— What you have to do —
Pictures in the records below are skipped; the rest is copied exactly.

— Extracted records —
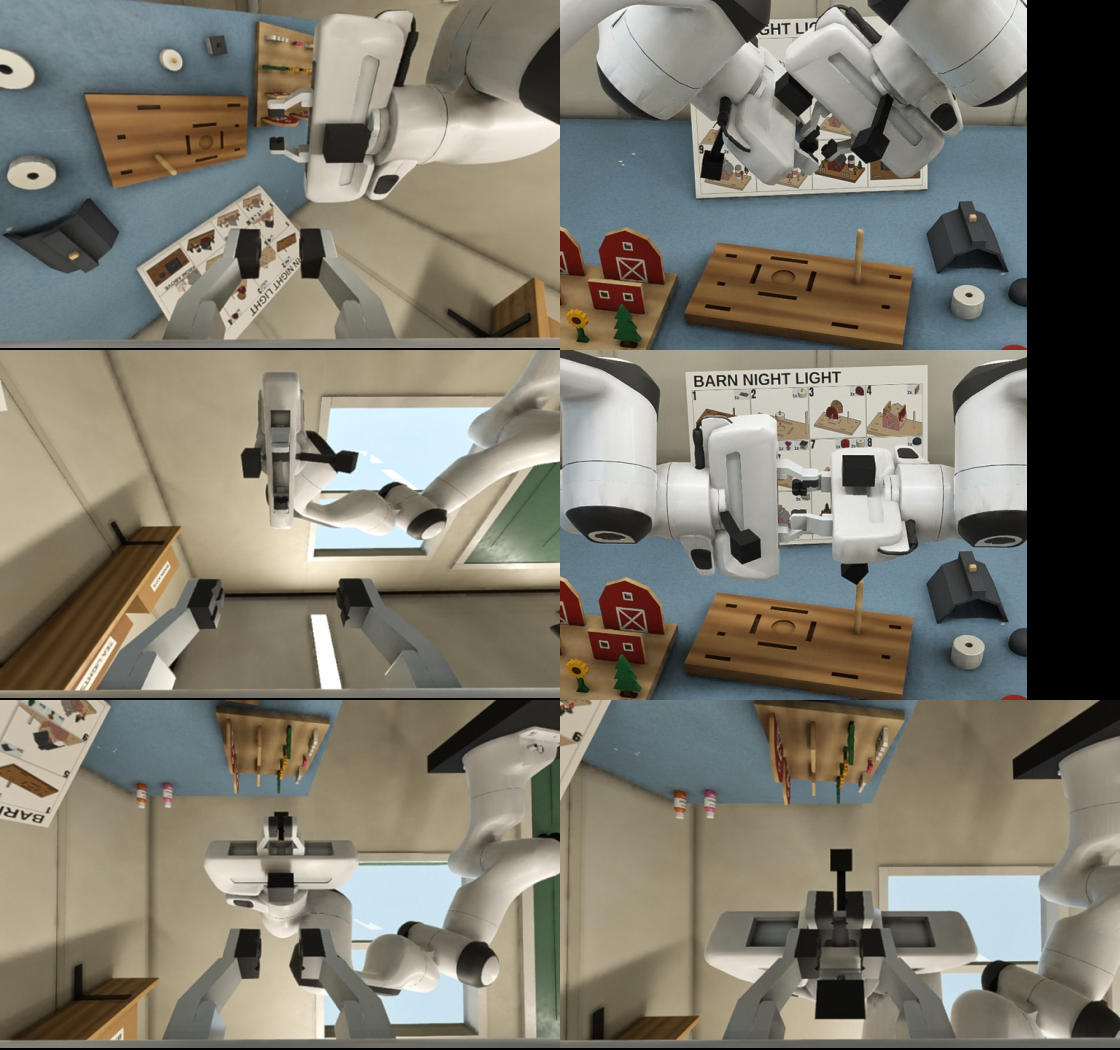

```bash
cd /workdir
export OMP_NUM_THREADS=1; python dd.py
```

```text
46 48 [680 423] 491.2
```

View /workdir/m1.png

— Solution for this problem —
```bash
cd /workdir
export OMP_NUM_THREADS=1; python dd.py
```

```text
46 48 [680 423] 491.2
```

View /workdir/m1.png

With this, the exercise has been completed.